I sighed and looked away. I don’t want to remember. I don’t.

Quatre’s voice shook me back to reality. “Oh, I’ll be fine, Quat. I just don’t want to think about it, that’s all.”

“Well, you don’t have to feel that way anymore.” He hugged me harder. “I’m here for you, you know.”

“Oh, don’t worry about that. I don’t plan on snuffing myself out at all! I’d rather live until my dying day with you.”

“Oh, Duo…”

“Unless, of course, you don’t want to…” I backed away just enough to look at him straight in the face. He smiled sweetly, and then leaned his forehead to mine.

“I want to! I’m going to…”

The phone rang. Quatre, being sweet little Quatre that he is, excused himself from our embrace and went to answer it. I wanted to tell him, I so badly wanted to tell him about what I was planning on doing. But I bit my tongue and decided to keep it a secret.

I have opened myself a savings account. So far I have two hundred dollars saved up. It’s for an engagement ring that I saw at the jewelry store the other day on my way from work. I stopped off at the convenience store for some milk and sugar, which we were out of, and I happened to pass by the jewelry store’s window.

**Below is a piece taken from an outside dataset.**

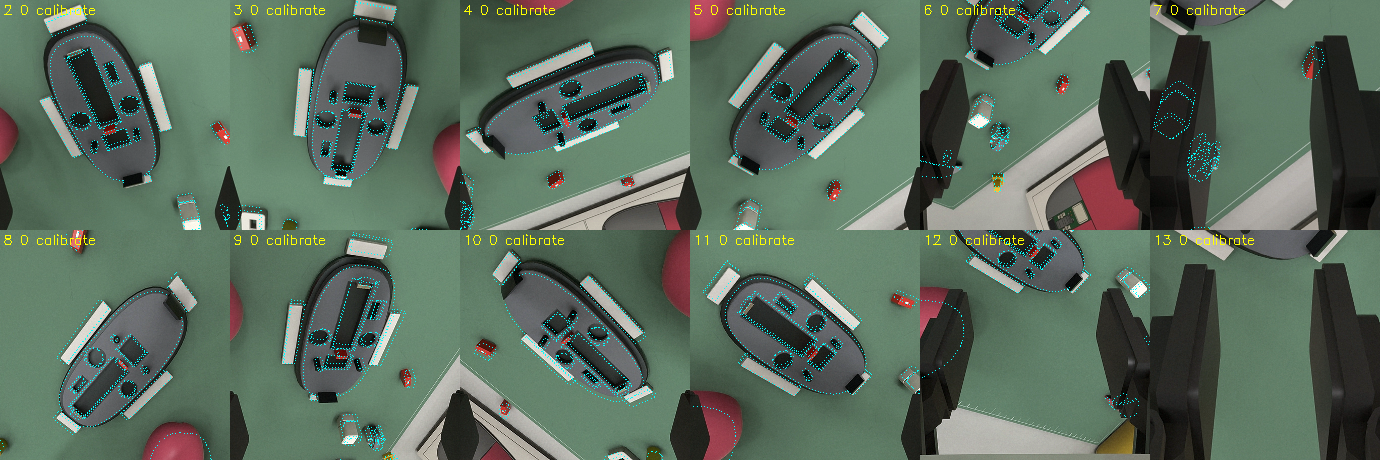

There, gleaming in the sun, was the nicest looking male engagement ring I’ve ever seen. But when I saw the price on it, my jaw dropped. But I figured, hell, I can do it. I can take a bit out of my check every pay period and stick it in a savings account. So, when I got my first check today, I immediately went to the bank and started the said savings. I stuck two hundred out of my 489$ check. Next one I’m only sticking in a hundred; we need the money to live off of first.

Our phone was hanging on the wall that connected the living room and the kitchen. So, it wasn’t too far as I did a little hop off of the couch to see who was on the phone. I just caught the last part of the conversation as I approached my beloved, who was leaning on the kitchen counter.

“Mom, I’m not ready to settle down just yet, please don’t make such a fuss.”

My heart seems to be stinging for some reason.